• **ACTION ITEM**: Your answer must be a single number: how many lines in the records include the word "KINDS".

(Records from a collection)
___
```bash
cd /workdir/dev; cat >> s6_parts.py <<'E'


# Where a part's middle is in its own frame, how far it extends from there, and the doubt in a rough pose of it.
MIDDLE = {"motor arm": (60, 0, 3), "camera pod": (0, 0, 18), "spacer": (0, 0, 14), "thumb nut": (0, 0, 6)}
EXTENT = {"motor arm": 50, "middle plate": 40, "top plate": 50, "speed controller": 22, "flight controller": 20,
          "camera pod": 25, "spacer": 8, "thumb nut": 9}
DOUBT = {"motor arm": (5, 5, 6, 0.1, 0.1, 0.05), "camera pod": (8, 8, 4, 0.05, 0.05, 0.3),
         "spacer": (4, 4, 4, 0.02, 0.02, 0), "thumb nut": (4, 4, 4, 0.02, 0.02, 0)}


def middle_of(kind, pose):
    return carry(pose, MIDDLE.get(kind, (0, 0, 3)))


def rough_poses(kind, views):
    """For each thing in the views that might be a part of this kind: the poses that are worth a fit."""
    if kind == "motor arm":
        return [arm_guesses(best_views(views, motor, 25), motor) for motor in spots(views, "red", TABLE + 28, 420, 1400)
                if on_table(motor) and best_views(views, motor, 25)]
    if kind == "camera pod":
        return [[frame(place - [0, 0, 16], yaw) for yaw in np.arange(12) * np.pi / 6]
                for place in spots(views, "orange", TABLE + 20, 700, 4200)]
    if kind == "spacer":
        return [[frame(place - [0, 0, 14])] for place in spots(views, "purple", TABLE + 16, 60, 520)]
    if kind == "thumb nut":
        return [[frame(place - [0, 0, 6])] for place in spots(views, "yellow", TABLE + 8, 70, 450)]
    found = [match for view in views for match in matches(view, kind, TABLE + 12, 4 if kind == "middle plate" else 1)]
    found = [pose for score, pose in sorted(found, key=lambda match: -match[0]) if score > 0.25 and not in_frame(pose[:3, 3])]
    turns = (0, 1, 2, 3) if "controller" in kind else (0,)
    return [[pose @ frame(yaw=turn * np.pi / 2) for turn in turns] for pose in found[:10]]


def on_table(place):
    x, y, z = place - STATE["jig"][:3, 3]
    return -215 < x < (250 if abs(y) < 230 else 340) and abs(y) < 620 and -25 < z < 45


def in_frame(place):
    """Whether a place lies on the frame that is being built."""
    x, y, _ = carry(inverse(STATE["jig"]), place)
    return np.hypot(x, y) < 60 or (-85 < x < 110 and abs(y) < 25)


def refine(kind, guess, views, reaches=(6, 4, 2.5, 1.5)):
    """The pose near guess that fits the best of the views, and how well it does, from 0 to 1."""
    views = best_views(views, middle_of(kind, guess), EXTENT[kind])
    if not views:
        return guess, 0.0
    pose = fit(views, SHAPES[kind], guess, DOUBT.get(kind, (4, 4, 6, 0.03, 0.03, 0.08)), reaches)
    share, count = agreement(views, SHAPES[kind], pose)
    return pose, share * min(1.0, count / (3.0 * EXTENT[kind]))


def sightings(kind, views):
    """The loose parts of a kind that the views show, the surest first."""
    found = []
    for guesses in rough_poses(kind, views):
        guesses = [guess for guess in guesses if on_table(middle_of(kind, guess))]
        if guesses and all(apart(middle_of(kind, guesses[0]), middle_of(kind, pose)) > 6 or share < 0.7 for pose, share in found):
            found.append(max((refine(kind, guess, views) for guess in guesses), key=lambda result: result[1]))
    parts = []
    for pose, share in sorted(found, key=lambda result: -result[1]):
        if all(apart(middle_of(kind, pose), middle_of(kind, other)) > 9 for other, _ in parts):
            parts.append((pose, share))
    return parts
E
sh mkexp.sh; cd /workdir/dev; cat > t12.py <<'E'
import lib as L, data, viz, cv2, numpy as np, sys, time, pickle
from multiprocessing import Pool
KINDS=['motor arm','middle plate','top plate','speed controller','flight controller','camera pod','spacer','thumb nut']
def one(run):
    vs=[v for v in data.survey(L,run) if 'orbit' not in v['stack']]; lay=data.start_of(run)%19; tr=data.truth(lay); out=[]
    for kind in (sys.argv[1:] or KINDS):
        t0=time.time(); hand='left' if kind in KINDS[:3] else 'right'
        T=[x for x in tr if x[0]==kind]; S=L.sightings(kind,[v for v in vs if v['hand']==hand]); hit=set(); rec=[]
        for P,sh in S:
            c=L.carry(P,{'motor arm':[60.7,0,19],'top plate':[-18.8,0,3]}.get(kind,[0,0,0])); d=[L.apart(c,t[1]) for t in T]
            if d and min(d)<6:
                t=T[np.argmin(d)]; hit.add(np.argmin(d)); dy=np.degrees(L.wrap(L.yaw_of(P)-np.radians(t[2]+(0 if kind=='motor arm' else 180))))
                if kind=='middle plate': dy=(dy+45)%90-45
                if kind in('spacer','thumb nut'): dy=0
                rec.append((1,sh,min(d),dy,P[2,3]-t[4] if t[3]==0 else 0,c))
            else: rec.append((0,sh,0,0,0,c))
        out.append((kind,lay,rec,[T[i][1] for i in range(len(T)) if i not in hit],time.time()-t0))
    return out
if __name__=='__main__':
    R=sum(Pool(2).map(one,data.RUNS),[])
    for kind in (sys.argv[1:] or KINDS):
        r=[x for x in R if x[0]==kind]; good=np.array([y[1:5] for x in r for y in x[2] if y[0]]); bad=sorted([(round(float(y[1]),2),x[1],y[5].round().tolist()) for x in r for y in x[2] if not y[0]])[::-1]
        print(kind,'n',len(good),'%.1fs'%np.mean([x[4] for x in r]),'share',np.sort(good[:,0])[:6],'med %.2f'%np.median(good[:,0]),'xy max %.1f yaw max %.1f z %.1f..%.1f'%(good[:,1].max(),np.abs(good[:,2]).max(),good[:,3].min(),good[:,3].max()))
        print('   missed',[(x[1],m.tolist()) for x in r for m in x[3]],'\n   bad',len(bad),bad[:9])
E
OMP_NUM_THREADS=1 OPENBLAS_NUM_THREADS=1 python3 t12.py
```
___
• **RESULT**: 4